Grey heads shook gravely and leaned towards their neighbours’, the susurrus of whispered words too soft for her to hear. She was the youngest in the chamber by thirty or more years; many of the Ten had been ageing when her mother had ascended to the High Seat – Berec had made toys for her when she was a child! How many members of the Court still saw her as that child, playing at being Queen in the empty chamber, marching her wooden horse across the speaker’s circle? Perhaps her father had been right and Ailric’s presence at her side would have lent her some gravitas. Too late to worry about that now.

‘But more importantly, we must face the fact that the Veil which protects our world is failing. Worse, there is a reiver loose who has the power to tear a hole in it, and if he is not stopped, he could rend the whole Veil. Without it there will be nothing to secure us from the dark realms. The Hidden Kingdom will be exposed and its denizens given free rein to invade the daylight world. We must stand against this reiver, or deal with worse than rioting apprentices.’

Hisses of distaste. The Queen turned her head aside, lips pressed into a thin line.

‘You are certain of this? You have seen this reiver?’ asked Taren, the next youngest after Tanith.

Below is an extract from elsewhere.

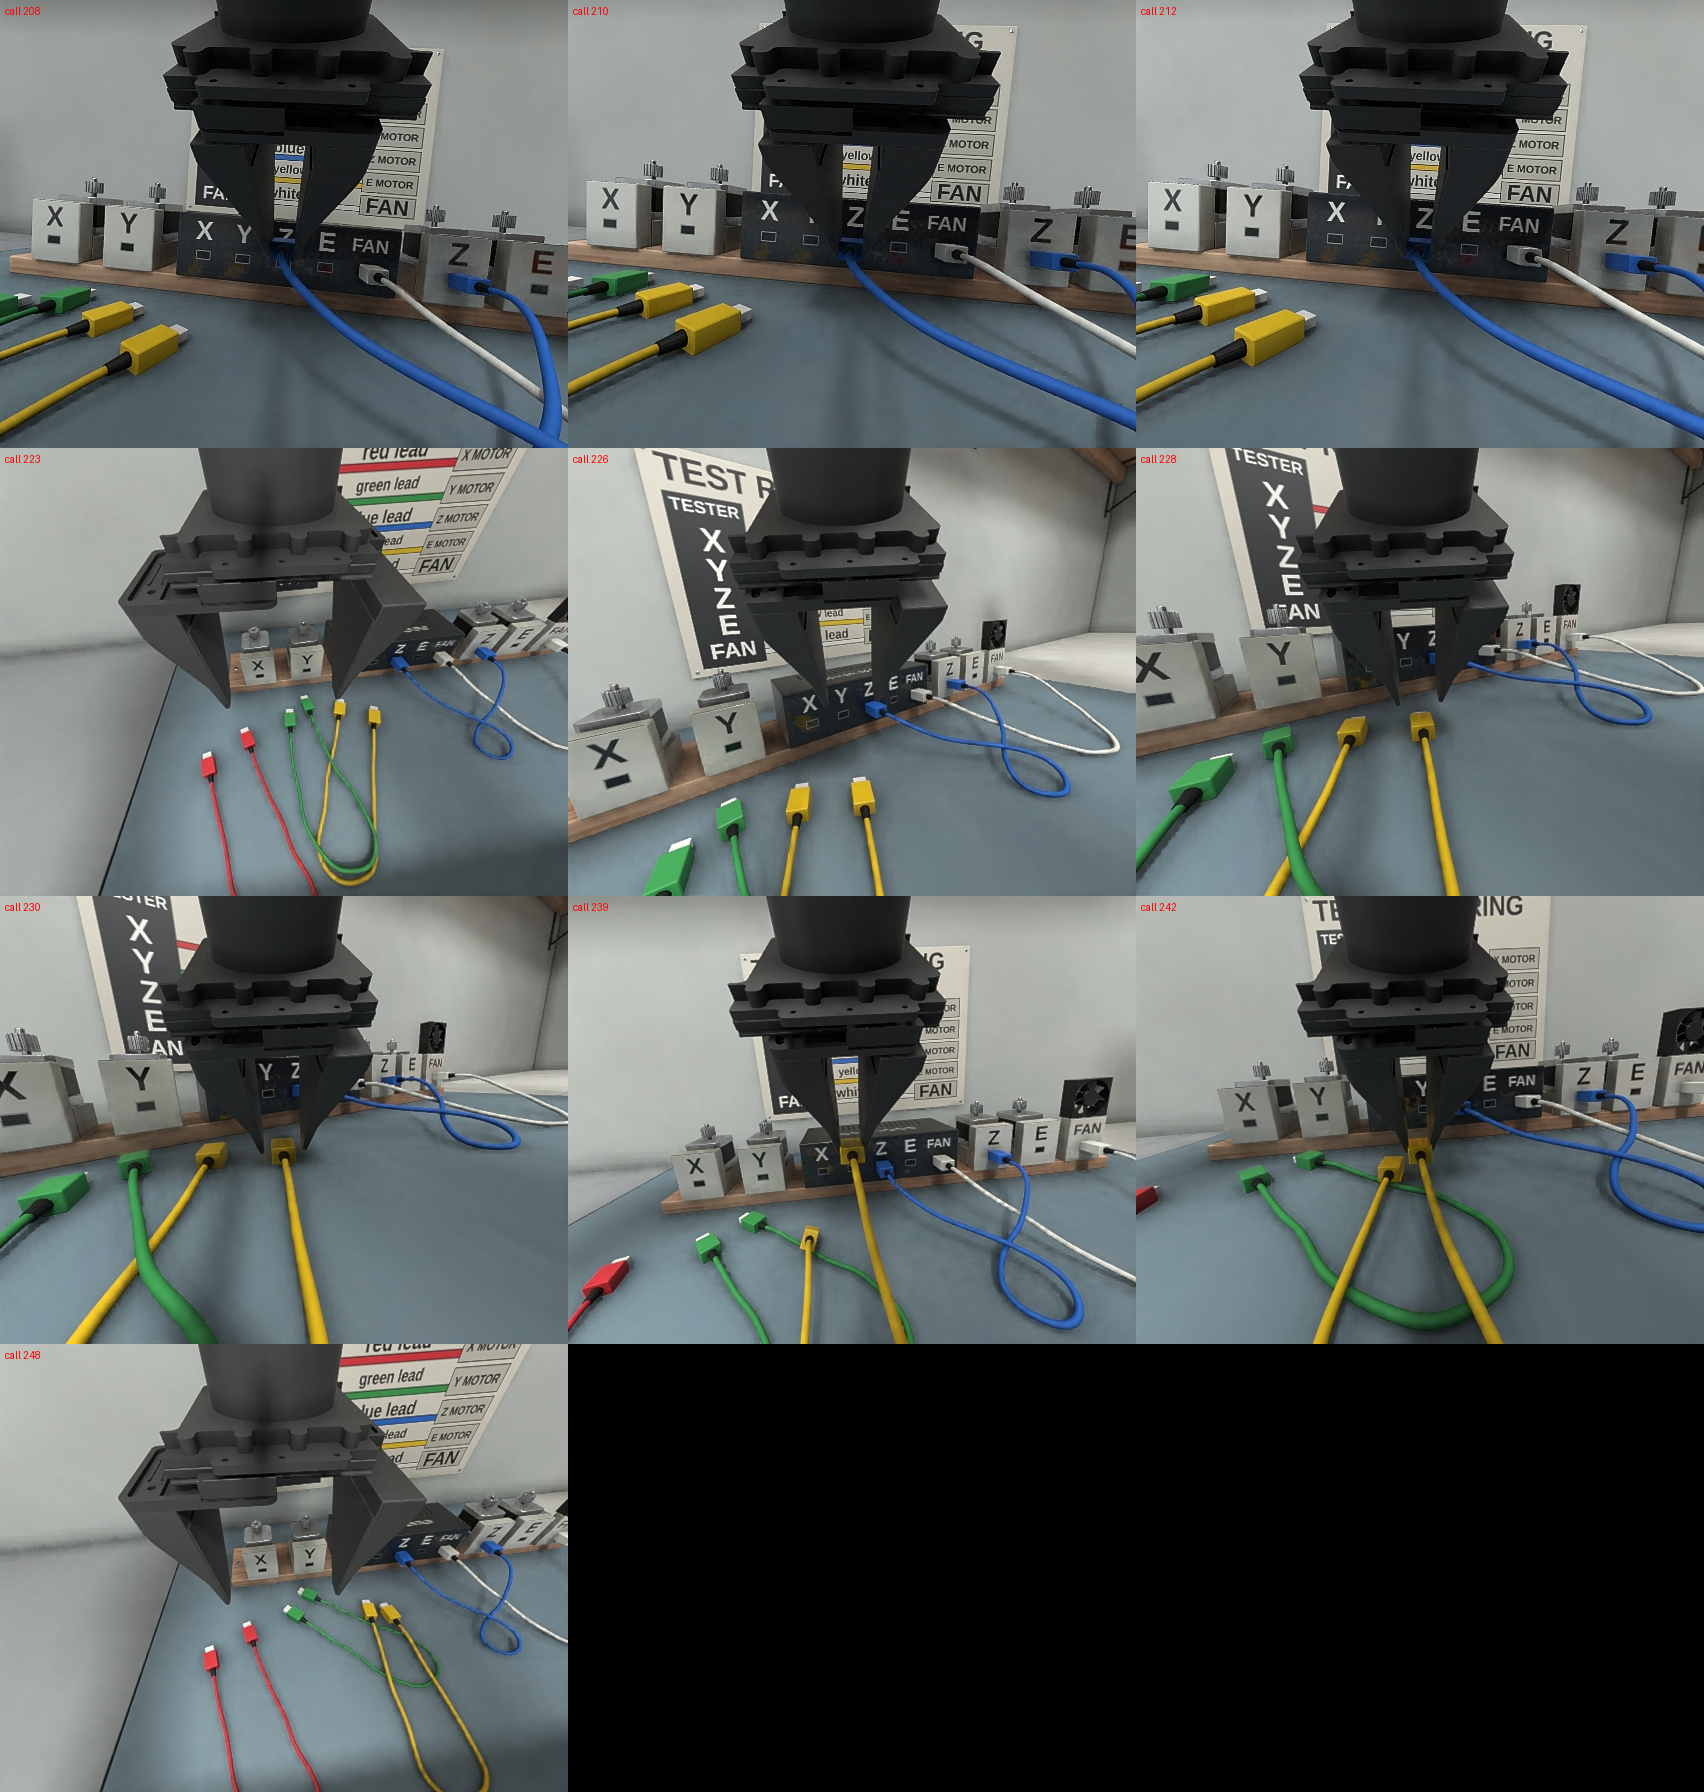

He was slender and dark enough to belie his years, if one did not look closely enough to see the crow’s feet, the silver-brushed temples.

‘I have seen his handiwork and that was enough.’ Despite her best efforts, Tanith’s trembling had reached her voice, and the more she tried to suppress it, the sharper her tone became. ‘A young man was attacked, his body so torn he almost bled to death as I fought to Heal him. His mind, his memories, utterly violated.’ A single hot tear spilled over her lashes and coursed down her cheek at the pain of the memory. ‘I had to shield him from the Song itself to give him peace.’

‘Does he live, this young man?’ asked Denellin.

‘He lives. More by luck than any skill of mine, but he lives.’ Tanith fumbled open the tiny pearl buttons on her left sleeve, one by one.

‘Who is he? Can he be brought before us, that we might question him?’

‘He’s no one important, no scion of a noble house. Just a human.’ She wrenched her sleeve back. Two or three pearls burst their stitching and rattled across the tiled floor. ‘The reiver’s creatures did this to me.’ She brandished her scarred forearm before their shocked faces. ‘Does this make it real for you? Is this evidence enough that the threat to the Veil, and to us, is real?’